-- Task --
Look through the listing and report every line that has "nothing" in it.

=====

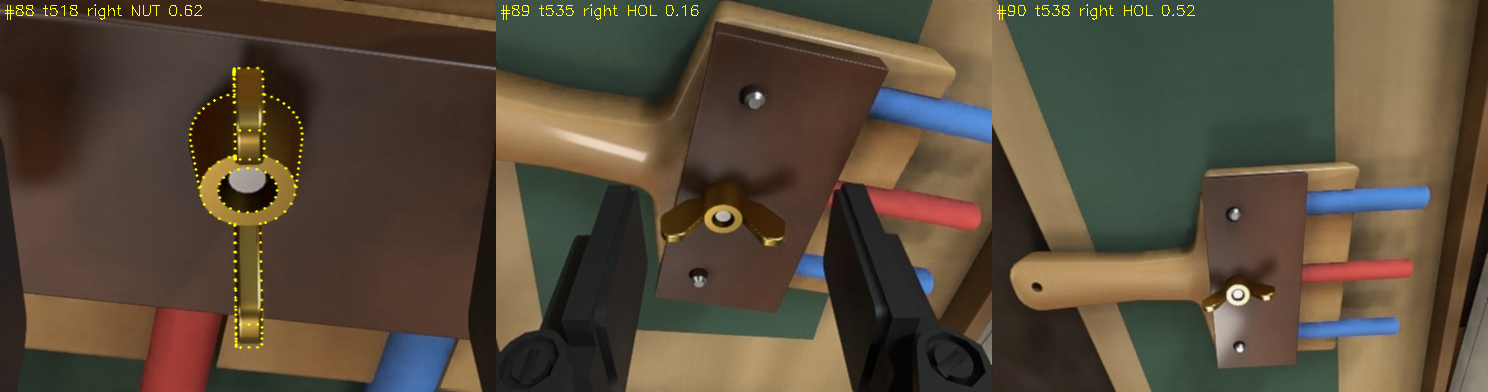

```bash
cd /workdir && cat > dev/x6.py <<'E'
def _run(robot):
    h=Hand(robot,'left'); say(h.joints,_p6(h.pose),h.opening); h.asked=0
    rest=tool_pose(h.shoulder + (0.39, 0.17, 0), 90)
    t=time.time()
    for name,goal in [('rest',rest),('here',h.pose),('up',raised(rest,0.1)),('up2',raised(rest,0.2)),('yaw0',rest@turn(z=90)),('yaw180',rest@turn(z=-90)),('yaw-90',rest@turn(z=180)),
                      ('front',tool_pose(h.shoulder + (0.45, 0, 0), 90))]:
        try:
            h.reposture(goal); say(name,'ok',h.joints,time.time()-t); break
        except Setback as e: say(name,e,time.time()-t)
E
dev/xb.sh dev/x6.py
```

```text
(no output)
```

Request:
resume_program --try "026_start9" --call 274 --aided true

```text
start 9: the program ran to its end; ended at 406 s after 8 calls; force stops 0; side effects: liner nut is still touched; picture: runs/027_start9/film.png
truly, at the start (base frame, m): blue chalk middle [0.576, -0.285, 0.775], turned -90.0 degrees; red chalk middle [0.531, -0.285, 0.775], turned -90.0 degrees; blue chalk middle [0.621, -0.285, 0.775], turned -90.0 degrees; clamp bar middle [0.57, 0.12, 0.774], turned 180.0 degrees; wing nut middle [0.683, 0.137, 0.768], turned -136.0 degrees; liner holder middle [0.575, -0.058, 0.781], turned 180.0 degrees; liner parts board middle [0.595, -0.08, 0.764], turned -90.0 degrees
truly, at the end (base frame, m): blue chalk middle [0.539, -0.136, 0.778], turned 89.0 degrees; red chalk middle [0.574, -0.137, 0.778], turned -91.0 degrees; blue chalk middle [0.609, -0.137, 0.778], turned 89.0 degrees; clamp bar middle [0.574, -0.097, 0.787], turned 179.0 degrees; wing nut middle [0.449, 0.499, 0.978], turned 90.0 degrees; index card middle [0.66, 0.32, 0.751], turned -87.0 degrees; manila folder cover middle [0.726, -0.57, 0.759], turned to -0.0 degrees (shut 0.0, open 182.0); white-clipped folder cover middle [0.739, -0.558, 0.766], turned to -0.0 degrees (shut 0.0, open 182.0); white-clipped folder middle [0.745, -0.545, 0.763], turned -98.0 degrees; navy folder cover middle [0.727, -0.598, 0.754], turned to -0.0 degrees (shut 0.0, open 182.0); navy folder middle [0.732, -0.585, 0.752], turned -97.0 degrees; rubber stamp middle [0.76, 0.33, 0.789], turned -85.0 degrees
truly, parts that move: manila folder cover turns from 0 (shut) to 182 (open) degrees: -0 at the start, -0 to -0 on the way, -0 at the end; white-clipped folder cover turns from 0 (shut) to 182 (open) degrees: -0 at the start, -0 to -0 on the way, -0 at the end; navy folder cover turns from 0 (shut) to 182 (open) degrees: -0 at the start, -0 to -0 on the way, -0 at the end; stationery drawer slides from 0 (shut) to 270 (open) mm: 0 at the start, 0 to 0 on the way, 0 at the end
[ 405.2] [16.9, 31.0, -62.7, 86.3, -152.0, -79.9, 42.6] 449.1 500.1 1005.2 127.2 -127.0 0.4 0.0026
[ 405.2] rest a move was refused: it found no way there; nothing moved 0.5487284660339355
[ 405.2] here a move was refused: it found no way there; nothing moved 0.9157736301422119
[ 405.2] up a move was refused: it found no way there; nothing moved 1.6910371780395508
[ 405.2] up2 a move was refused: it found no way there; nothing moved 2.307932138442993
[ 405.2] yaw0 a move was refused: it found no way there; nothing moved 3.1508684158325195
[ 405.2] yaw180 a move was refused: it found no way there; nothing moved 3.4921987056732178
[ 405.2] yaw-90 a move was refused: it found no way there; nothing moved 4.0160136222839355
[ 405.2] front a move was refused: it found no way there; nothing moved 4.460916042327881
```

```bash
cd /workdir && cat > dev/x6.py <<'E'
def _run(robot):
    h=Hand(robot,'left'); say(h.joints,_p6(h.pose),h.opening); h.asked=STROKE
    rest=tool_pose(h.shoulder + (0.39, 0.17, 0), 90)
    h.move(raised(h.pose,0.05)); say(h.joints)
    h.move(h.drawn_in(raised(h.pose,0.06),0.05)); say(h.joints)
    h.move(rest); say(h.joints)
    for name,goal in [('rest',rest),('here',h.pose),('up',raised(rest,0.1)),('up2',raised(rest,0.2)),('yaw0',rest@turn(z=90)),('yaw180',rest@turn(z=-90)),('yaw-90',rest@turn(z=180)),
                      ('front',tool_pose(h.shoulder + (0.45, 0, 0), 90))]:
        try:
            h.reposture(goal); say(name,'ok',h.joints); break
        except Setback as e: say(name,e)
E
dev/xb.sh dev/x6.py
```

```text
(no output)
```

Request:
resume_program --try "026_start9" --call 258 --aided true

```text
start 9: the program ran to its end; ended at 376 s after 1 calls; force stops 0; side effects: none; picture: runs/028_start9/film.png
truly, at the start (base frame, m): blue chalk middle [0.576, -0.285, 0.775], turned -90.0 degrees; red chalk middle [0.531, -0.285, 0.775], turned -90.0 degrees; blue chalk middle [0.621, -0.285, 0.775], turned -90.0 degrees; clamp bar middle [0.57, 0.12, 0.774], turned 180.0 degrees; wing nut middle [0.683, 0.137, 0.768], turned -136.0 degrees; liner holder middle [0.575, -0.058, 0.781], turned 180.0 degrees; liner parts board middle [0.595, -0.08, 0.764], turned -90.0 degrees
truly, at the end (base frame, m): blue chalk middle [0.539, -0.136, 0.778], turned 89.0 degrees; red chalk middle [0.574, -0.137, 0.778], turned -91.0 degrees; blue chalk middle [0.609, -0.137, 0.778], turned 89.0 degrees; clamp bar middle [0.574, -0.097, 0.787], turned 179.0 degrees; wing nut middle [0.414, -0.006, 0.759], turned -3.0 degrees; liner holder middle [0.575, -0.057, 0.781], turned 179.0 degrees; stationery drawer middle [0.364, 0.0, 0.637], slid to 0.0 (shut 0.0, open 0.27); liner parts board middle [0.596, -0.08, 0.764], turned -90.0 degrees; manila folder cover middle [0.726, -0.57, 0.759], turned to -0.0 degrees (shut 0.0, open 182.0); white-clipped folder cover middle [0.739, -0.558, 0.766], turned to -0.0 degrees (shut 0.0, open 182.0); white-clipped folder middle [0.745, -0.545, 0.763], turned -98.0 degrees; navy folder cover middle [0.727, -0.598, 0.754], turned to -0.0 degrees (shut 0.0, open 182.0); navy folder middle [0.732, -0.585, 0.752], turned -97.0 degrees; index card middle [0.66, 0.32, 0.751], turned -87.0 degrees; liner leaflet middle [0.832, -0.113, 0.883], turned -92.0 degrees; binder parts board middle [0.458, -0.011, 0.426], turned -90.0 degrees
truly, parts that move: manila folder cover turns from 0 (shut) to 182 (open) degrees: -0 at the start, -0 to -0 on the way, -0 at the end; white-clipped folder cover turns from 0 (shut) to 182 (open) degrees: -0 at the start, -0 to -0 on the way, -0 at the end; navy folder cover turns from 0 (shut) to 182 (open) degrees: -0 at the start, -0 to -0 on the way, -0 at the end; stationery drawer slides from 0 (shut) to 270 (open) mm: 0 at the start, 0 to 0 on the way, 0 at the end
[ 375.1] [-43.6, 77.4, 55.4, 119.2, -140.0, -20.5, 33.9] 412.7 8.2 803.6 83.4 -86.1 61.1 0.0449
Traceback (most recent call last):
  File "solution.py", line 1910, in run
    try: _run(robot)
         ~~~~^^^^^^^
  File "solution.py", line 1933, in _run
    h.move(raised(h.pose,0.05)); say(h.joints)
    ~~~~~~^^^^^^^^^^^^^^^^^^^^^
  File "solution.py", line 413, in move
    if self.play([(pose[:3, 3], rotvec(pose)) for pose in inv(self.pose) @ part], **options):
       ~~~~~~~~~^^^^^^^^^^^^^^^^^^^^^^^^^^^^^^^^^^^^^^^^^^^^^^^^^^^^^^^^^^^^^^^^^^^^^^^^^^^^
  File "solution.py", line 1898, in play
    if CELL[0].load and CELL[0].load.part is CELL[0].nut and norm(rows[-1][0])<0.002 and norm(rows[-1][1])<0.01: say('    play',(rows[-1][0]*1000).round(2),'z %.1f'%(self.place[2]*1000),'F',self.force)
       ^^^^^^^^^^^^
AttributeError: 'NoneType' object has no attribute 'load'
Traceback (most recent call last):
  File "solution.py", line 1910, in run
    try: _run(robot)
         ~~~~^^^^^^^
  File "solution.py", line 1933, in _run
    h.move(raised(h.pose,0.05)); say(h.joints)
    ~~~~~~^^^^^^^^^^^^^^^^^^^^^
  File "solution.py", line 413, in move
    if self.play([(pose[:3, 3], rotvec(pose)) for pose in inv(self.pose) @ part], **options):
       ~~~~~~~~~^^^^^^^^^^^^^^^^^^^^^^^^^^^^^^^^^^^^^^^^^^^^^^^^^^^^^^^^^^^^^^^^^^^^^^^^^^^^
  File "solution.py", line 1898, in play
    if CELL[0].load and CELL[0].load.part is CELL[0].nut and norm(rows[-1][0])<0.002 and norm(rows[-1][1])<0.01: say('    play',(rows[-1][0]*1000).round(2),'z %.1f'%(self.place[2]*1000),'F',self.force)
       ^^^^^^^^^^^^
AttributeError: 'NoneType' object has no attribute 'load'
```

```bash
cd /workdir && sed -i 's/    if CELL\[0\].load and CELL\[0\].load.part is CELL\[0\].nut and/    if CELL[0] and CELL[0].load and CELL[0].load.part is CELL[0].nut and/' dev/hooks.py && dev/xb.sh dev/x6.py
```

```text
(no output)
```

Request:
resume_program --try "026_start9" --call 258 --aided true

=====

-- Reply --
[ 405.2] rest a move was refused: it found no way there; nothing moved 0.5487284660339355
[ 405.2] here a move was refused: it found no way there; nothing moved 0.9157736301422119
[ 405.2] up a move was refused: it found no way there; nothing moved 1.6910371780395508
[ 405.2] up2 a move was refused: it found no way there; nothing moved 2.307932138442993
[ 405.2] yaw0 a move was refused: it found no way there; nothing moved 3.1508684158325195
[ 405.2] yaw180 a move was refused: it found no way there; nothing moved 3.4921987056732178
[ 405.2] yaw-90 a move was refused: it found no way there; nothing moved 4.0160136222839355
[ 405.2] front a move was refused: it found no way there; nothing moved 4.460916042327881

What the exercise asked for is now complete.